Supporting Information

Supplemental Note S1: Interpretation of the data obtained for γc versus theoretical
expectations from NH2 -terminated molecules structures.
Zisman plots indicate that the surface organization established by a given aminosilane does not depend as much on the number of methoxy groups attached to the Si element, than on the aminoalkyl
chain length, together with the number of amine groups contained by this chain. For instance,
ADMS and APTMS, which lateral aminoalkyl chains are identical, appear to form almost the same
surfaces, though the two molecules are chemically different (Fig. 1). In a sense, it is surprising,
as APTMS undergo chaotic polymerization in the solvent solution used here, which should theoretically mostly result in vertical (i.e. “disordered”) polymerization.
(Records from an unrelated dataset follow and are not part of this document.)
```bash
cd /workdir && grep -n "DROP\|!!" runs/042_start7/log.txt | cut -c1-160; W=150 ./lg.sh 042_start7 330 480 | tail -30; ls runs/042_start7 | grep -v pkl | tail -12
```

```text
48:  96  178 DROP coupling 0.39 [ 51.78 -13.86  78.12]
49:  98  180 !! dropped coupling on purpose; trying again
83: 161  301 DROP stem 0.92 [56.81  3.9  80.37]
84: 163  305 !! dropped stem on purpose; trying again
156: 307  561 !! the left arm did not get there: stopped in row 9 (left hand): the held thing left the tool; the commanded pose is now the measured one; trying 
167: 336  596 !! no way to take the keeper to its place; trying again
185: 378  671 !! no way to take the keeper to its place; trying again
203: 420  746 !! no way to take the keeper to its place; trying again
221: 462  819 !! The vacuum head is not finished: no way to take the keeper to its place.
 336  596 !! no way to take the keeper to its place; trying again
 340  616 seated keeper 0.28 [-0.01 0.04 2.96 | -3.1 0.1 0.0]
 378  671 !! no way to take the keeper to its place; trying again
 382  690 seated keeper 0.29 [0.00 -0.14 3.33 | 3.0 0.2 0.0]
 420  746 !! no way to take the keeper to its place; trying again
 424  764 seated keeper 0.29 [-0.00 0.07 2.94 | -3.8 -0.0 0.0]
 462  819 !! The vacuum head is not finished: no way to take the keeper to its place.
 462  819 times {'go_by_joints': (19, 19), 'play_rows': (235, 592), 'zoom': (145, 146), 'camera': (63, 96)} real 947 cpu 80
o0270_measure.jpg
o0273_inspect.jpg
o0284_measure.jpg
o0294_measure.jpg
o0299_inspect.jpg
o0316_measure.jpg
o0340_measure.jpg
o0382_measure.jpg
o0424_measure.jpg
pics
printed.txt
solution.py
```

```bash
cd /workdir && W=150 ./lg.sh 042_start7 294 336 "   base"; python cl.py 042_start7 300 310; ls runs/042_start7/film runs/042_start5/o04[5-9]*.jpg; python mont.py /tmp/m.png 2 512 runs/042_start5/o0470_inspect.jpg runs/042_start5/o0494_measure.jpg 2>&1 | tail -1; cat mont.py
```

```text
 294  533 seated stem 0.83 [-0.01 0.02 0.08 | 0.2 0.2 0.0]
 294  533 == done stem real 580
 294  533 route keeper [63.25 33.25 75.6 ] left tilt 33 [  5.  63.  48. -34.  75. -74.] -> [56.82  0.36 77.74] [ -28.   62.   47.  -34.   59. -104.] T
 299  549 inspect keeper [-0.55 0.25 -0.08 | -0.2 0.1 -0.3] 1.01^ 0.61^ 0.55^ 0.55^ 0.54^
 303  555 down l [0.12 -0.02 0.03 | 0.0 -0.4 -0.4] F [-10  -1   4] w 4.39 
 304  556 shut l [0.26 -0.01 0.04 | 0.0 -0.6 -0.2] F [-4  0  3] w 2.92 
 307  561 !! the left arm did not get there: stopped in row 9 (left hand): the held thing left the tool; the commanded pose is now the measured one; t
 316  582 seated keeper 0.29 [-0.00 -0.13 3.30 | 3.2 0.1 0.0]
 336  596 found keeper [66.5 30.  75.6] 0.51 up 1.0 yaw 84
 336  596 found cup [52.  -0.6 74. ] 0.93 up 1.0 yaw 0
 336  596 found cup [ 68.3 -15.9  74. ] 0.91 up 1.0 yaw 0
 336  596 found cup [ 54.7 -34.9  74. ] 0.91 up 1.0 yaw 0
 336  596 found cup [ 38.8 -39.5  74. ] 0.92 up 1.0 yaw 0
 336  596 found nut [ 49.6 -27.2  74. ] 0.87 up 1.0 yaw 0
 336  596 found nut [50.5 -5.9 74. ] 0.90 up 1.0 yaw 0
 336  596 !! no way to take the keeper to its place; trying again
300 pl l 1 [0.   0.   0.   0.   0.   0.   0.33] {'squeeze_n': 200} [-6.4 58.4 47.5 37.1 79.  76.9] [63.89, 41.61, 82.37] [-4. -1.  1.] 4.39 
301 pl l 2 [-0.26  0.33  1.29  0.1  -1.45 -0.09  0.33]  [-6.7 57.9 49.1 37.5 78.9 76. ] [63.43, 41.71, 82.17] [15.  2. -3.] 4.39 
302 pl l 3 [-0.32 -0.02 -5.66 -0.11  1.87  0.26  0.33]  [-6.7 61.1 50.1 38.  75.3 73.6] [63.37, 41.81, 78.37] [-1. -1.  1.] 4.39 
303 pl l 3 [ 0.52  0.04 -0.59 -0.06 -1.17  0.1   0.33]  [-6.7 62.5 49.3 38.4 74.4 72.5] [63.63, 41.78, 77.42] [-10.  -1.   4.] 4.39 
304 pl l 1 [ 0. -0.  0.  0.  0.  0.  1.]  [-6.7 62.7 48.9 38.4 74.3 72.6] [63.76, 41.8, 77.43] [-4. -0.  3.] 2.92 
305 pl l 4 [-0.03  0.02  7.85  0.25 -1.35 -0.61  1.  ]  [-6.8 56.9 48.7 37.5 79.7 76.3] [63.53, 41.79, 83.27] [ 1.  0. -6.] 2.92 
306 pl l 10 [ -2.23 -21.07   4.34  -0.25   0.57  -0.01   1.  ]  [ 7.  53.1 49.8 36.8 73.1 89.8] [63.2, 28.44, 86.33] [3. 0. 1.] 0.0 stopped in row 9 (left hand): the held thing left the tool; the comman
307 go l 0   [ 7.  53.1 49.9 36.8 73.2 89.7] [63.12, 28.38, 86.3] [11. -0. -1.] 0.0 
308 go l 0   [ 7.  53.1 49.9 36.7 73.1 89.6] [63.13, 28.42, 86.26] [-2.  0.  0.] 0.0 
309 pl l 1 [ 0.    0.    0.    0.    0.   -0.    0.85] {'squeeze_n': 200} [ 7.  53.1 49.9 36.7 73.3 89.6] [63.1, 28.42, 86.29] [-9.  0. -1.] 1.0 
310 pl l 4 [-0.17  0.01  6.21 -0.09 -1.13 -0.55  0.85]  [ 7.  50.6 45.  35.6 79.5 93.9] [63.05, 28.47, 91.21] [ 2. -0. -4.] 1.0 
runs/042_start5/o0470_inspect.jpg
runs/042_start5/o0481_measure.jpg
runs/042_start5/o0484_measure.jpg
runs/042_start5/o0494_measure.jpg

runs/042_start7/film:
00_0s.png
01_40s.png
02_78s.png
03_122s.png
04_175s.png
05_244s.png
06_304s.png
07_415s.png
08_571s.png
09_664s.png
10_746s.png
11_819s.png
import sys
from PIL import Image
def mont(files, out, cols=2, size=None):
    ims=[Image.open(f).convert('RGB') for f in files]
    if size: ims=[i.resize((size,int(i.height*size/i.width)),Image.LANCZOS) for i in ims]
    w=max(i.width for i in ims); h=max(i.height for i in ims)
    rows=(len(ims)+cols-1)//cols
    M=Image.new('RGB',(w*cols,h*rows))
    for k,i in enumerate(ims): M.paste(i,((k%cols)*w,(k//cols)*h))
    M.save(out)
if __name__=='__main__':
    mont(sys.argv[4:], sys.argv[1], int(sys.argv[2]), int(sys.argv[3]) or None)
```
Therefore, one hypothesis
that could explain the relatively ordered surface organization of the aptms substrate is to consider the possibility that, given the “small” dimensions of the APTMS monomer (compared to
other trimethoxysilanes considered), the resulting oligomers would be flexible enough to spread in a
parallelly-oriented manner onto the glass surface, thus mimicking the adms substrate nanostructure.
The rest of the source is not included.